Hermanos míos muy amados:ç
Acabamos de proclamar unas lecturas henchidas de dolor amorosamente aceptado y de delicada ternura, no exenta en algunos momentos, de dramatismo. Esta preparación nos ayudará a entrar con naturalidad en la contemplación del siervo de Dios destrozado por el dolor, pero fuerte moralmente, llevando adelante con serenidad su entrega voluntaria a las fuerzas del mal. Nosotros nos proponemos participar del drama, junto a Jesús, no de forma impasible ni con la indiferencia de unos espectadores, sino inmersos en el mismo misterio, puesto que, de todo lo que él vive y sufre, somos los beneficiarios naturales. Ante nosotros está Jesús, solidario de toda la humanidad y responsable de nuestras deudas por propia iniciativa. Hemos leído en Isaías: Él soportó nuestros sufrimientos y aguantó nuestros dolores…Él fue traspasado por nuestras rebeliones, triturado por nuestros crímenes…Por los trabajos de su alma…su descendencia verá la luz, el justo se saciará de conocimiento.

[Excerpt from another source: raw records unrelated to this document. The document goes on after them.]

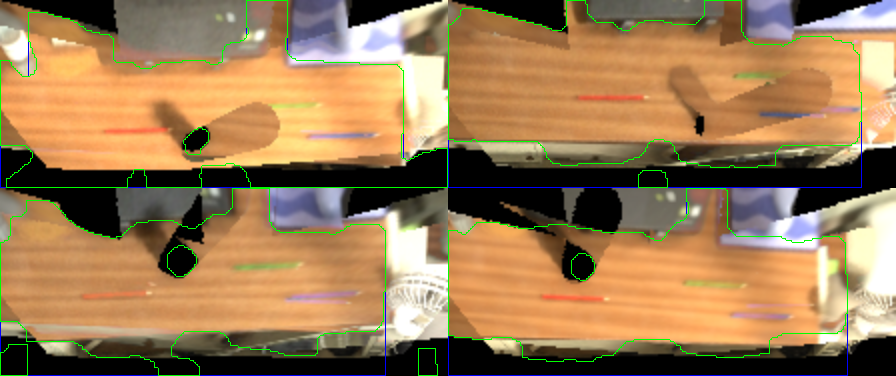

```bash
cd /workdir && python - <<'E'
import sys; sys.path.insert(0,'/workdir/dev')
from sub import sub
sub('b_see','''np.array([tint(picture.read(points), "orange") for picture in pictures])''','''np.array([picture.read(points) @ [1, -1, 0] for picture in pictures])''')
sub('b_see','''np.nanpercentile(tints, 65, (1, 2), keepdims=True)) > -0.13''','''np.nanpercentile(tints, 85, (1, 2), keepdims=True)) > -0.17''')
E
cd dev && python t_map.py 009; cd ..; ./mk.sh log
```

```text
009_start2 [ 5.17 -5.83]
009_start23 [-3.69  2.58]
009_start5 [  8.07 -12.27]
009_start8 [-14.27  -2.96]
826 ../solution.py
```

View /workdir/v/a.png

La obra que contemplamos es de Jesús y nuestra: de Jesús, como Salvador, y nuestra, como salvados. Nosotros somos los enfermos y él es el remedio; él, el médico, y nosotros, los heridos. Contemplando a Jesús en la cruz encontramos el inicio de nuestra curación; y, su obediencia hasta la muerte es la respuesta al absurdo de nuestra desobediencia y rebelión.
A partir del Calvario, ya nadie podrá decir con bastante razón que su situación es insoportable, que su sufrimiento no tiene sentido, o que su futuro no tiene salida. Por solidaridad con semejantes situaciones, Jesús no rehusó pasarlas en su carne. El mal y el dolor es el túnel más oscuro en que puede entrar la persona humana, y Jesús quiso atravesarlo para que se vea claramente que tiene salida. Jesús no se prodigó en discursos sobre el sentido del dolor ni dio recetas para suprimirlo. Sencillamente, se presta voluntariamente a pasarlo haciéndose solidario de todos los que sufren; aunque no se queda en el dolor, sino que lo vence y lo supera, convirtiéndolo en medicina de purificación y remedio de los pecados .
Aquí tenéis al hombre, dijo Pilato a los judíos. Sí, Él es el hombre: no el que triunfa a costa de sus semejantes, el que se enriquece con la explotación de los débiles, el que subyuga según sus conveniencias, el que siempre está por encima de los demás; sino el hombre humilde, explotado y expoliado; el que acepta la pobreza absoluta en su carne para enriquecernos a todos, en el espíritu. A aquel que no había conocido pecado, Dios, por nosotros, lo hizo pecado para que nosotros llegáramos a ser en él justicia de Dios.
Ésta es la verdad: Jesús mismo es la verdad. Verdad en su palabra y en su vida, y ahora, Verdad sublimada en el patíbulo de la cruz. ¿Qué es la verdad? -dijo Pilato, escéptico-, sin esperar respuesta. Nosotros sabemos que la Verdad es Jesús. Lo que él dijo e hizo es la verdad sobre el mundo y el hombre.
A nosotros nos toca, con nuestro estilo de vida, dar respuesta a la pregunta de Pilato. Más todavía que a él, a la pregunta escéptica de tantos hombres y mujeres que, en nuestro tiempo, parecen ser el eco sordo de aquella de Pilato, que dudan y no se aclaran por no mirar más allá de ellos mismos. Digamos todos con nuestra vida auténtica y honesta: JESÚS ES LA VERDAD.